Greenfield Lucy M, Hill Paul W, Paterson Eric, Baggs Elizabeth M, Jones Davey L
School of Natural Sciences, Bangor University, Gwynedd, LL57 2UW UK.
The James Hutton Institute, Craigiebuckler, Aberdeen, AB15 8QH UK.
Plant Soil. 2020;456(1):355-367. doi: 10.1007/s11104-020-04719-6. Epub 2020 Sep 23.

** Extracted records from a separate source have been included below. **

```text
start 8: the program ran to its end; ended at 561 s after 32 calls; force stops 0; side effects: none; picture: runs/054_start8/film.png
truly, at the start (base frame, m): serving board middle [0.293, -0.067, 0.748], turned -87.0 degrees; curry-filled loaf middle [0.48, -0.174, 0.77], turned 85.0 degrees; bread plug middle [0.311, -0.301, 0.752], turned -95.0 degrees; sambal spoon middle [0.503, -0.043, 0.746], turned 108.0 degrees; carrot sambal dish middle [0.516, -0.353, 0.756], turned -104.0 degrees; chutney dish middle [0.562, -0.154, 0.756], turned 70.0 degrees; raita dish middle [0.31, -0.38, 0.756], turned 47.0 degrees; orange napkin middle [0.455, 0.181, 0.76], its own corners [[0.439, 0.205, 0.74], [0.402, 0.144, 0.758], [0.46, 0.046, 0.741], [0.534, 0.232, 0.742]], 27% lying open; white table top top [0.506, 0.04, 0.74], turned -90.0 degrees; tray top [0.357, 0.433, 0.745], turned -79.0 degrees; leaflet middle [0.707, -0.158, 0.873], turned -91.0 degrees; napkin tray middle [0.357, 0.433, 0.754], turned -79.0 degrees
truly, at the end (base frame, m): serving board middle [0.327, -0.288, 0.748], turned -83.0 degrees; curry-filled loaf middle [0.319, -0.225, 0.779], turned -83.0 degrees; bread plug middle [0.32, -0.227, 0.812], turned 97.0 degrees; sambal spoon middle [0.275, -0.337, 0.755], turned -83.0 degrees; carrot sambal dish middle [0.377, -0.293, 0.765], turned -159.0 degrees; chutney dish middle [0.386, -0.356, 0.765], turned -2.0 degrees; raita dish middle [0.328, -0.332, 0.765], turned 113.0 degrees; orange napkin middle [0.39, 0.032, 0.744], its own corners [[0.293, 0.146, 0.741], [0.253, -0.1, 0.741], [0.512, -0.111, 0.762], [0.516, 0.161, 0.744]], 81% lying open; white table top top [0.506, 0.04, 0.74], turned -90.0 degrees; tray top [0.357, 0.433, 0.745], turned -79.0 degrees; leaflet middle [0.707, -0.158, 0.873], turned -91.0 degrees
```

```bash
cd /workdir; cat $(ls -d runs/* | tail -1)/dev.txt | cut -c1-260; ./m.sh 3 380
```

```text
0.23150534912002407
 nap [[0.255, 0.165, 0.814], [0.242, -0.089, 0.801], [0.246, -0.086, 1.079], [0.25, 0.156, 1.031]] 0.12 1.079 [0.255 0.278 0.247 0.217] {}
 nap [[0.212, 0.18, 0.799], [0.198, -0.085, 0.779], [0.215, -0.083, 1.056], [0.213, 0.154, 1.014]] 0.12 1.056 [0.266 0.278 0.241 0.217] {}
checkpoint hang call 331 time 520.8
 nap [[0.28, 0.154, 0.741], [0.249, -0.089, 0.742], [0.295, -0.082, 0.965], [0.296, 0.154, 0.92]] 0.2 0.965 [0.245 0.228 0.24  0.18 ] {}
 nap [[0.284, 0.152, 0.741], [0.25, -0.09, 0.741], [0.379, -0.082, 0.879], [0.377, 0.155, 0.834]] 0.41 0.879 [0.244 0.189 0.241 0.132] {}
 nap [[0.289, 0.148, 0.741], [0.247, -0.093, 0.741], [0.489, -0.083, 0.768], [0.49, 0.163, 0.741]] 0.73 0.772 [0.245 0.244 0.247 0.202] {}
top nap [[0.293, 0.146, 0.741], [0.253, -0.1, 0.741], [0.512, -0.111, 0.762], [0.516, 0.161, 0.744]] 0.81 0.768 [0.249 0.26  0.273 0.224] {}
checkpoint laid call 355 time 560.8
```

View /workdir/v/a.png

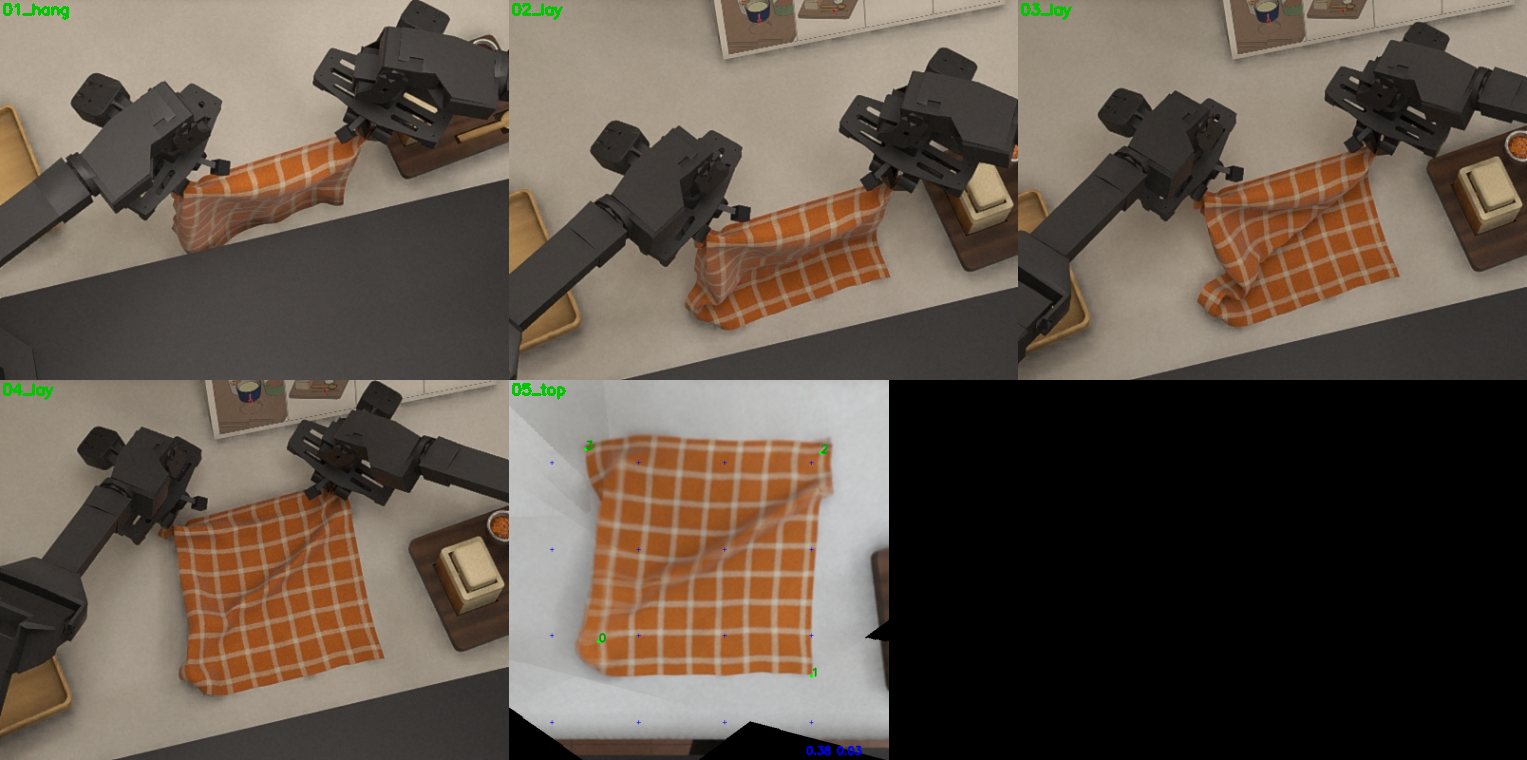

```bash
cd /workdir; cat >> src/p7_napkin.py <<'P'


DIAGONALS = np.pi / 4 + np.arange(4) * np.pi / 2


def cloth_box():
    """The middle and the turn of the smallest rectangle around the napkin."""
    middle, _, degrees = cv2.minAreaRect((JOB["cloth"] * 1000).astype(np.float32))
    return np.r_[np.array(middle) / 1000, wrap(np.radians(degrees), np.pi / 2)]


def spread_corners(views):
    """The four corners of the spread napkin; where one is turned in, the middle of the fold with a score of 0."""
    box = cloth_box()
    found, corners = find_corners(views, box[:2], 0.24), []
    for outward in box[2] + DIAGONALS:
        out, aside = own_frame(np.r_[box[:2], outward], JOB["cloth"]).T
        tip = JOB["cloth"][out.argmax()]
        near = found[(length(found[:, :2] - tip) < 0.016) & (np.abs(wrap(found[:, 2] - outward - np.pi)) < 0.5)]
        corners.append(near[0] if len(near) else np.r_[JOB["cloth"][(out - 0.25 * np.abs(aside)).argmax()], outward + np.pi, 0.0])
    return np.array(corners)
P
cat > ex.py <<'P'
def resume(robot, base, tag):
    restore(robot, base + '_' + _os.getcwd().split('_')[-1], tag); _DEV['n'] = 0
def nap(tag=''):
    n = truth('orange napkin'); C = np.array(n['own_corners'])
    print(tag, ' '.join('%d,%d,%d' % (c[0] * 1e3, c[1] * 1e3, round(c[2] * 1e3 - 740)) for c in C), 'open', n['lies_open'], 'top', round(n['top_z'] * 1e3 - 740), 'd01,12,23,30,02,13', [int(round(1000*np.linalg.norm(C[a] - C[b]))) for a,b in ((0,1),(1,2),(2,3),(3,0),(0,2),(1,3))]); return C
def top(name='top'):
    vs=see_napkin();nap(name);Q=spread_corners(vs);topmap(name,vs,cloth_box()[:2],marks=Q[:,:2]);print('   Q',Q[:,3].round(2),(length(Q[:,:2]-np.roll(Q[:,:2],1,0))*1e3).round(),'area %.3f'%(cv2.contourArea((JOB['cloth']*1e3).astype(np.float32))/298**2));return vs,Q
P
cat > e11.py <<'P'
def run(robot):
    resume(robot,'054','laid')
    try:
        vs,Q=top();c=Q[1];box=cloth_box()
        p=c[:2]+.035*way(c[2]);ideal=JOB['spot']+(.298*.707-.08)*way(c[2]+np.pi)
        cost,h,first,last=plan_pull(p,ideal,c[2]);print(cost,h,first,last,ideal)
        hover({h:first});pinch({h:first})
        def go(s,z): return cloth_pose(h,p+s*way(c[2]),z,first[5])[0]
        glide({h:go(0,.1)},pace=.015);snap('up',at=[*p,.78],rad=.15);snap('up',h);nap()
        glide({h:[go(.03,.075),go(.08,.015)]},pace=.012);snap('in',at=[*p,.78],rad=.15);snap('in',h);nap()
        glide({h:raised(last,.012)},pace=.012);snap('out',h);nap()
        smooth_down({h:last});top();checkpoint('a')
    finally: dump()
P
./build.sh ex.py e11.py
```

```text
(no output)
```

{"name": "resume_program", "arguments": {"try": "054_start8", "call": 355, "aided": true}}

The capacity of plant roots to directly acquire organic nitrogen (N) in the form of oligopeptides and amino acids from soil is well established. However, plants have poor access to protein, the central reservoir of soil organic N. Our question is: do plants actively secrete proteases to enhance the breakdown of soil protein or are they functionally reliant on soil microorganisms to undertake this role?
Growing maize and wheat under sterile hydroponic conditions with and without inorganic N, we measured protease activity on the root surface (root-bound proteases) or exogenously in the solution (free proteases). We compared root protease activities to the rhizosphere microbial community to estimate the ecological significance of root-derived proteases.
We found little evidence for the secretion of free proteases, with almost all protease activity associated with the root surface. Root protease activity was not stimulated under N deficiency. Our findings suggest that cereal roots contribute one-fifth of rhizosphere protease activity.
Our results indicate that plant N uptake is only functionally significant when soil protein is in direct contact with root surfaces. The lack of protease upregulation under N deficiency suggests that root protease activity is unrelated to enhanced soil N capture.
植物根系直接从土壤中获取寡肽和氨基酸形式的有机氮的能力已得到充分证实。然而,植物难以获取土壤有机氮的主要储存库——蛋白质。我们的问题是:植物是主动分泌蛋白酶以促进土壤蛋白质的分解,还是在功能上依赖土壤微生物来承担这一作用?
在有无无机氮的无菌水培条件下种植玉米和小麦,我们测量了根表面的蛋白酶活性(根结合蛋白酶)或溶液中外源的蛋白酶活性(游离蛋白酶)。我们将根蛋白酶活性与根际微生物群落进行比较,以评估根源蛋白酶的生态意义。
我们几乎没有发现游离蛋白酶分泌的证据,几乎所有蛋白酶活性都与根表面相关。缺氮条件下根蛋白酶活性未受到刺激。我们的研究结果表明,谷类作物根系贡献了根际蛋白酶活性的五分之一。
我们的结果表明,只有当土壤蛋白质与根表面直接接触时,植物对氮的吸收才具有功能意义。缺氮条件下蛋白酶未上调表明根蛋白酶活性与增强土壤氮捕获无关。